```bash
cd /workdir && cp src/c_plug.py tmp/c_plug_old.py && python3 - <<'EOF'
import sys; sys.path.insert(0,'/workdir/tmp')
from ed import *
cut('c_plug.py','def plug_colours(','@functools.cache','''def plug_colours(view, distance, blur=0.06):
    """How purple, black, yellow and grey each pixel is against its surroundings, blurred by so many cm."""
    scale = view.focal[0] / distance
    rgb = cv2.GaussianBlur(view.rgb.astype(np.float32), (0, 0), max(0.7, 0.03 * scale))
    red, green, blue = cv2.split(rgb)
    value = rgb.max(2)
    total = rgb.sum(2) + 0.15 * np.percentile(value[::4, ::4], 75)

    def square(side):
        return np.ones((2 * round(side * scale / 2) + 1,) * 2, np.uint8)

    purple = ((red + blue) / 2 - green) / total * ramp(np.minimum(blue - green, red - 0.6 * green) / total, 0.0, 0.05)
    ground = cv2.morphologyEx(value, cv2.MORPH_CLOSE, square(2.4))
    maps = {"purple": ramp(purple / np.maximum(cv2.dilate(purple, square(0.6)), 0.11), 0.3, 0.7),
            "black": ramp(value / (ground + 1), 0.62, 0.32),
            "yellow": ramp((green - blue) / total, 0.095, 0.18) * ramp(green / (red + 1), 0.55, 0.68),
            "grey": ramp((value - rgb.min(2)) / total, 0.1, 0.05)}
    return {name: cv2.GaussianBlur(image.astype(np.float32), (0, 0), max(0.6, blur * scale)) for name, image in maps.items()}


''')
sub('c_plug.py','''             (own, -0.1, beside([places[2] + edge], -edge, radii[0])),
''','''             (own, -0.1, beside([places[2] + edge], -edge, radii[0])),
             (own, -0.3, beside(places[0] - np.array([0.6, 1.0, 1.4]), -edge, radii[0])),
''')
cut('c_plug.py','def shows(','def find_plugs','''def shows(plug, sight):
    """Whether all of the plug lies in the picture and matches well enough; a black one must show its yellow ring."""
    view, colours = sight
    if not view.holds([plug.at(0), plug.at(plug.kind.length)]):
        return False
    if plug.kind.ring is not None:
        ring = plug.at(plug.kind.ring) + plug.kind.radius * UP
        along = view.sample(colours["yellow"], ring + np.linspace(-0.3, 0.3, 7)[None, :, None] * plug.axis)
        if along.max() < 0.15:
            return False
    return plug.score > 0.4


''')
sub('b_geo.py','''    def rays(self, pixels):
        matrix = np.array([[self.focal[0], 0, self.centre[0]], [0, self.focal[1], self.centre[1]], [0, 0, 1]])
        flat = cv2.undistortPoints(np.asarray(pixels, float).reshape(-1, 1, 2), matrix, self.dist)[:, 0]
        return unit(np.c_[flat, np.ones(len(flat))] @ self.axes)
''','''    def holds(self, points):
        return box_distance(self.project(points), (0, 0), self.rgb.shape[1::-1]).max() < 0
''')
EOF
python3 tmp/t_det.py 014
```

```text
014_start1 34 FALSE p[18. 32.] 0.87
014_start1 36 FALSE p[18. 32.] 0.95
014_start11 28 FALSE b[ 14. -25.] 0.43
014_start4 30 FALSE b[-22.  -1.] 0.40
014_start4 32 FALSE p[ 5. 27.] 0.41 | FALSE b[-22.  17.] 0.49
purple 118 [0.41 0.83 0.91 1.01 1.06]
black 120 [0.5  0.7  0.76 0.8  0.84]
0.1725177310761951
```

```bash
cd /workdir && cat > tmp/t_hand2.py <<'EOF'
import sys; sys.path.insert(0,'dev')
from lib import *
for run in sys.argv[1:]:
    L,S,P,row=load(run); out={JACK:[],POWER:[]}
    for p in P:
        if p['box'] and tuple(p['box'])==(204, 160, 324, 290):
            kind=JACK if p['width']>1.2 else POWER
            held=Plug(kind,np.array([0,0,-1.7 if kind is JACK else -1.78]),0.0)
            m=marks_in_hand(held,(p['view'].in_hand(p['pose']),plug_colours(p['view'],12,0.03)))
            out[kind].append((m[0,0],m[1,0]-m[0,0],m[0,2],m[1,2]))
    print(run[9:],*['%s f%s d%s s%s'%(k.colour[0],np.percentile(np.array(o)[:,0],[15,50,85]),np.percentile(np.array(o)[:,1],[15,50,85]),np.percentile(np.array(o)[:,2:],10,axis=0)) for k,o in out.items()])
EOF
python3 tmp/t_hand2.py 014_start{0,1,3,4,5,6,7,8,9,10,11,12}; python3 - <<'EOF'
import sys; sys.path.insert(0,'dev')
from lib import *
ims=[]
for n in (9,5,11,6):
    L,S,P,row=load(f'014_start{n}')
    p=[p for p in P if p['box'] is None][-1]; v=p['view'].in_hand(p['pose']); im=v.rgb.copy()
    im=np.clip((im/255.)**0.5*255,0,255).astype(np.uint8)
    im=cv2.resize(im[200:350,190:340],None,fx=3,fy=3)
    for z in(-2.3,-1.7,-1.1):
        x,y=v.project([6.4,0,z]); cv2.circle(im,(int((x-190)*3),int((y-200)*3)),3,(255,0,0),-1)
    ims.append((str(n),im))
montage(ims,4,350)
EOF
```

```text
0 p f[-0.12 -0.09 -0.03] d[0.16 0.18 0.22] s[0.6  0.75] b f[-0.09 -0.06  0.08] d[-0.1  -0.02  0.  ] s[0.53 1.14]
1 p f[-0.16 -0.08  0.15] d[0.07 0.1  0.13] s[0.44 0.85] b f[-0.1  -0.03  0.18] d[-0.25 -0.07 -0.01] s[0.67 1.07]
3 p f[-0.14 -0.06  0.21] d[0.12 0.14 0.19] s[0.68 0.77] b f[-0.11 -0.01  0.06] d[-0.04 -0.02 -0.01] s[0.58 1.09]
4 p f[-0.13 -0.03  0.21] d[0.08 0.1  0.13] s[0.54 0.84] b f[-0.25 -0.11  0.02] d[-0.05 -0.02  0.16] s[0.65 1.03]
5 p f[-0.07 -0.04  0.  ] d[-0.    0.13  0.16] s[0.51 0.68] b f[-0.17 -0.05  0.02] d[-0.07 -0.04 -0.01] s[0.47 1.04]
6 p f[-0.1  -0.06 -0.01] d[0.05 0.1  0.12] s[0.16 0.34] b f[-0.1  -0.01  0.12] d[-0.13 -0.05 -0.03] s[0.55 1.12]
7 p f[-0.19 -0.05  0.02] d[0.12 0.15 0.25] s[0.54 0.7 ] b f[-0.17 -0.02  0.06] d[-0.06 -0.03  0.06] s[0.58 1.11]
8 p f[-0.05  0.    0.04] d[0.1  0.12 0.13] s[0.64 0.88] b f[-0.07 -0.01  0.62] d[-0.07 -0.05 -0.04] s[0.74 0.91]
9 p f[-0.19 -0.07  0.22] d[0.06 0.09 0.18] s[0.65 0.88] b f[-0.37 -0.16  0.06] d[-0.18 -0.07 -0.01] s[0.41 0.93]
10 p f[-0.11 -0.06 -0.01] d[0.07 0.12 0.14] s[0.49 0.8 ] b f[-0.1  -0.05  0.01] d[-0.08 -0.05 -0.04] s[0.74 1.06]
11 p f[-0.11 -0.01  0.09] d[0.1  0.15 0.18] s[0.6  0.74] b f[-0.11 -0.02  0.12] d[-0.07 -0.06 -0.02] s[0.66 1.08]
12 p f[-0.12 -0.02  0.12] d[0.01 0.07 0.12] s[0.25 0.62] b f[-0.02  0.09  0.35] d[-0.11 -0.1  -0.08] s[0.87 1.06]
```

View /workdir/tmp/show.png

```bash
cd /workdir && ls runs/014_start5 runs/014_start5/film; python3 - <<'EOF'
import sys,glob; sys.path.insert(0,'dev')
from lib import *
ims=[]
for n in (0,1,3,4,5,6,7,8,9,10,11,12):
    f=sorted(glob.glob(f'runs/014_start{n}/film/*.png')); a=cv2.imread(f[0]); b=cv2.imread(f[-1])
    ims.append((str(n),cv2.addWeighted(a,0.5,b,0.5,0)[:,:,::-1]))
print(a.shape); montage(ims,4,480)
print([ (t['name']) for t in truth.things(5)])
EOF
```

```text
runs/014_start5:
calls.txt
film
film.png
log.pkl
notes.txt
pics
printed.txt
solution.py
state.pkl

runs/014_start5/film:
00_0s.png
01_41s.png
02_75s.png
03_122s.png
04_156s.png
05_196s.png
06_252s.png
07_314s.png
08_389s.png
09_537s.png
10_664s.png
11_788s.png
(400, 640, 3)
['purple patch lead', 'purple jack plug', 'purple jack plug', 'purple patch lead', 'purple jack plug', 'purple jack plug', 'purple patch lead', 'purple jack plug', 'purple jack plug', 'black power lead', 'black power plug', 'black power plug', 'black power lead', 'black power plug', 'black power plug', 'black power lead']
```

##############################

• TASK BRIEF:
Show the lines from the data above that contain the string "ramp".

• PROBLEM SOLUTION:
    purple = ((red + blue) / 2 - green) / total * ramp(np.minimum(blue - green, red - 0.6 * green) / total, 0.0, 0.05)
    maps = {"purple": ramp(purple / np.maximum(cv2.dilate(purple, square(0.6)), 0.11), 0.3, 0.7),
            "black": ramp(value / (ground + 1), 0.62, 0.32),
            "yellow": ramp((green - blue) / total, 0.095, 0.18) * ramp(green / (red + 1), 0.55, 0.68),
            "grey": ramp((value - rgb.min(2)) / total, 0.1, 0.05)}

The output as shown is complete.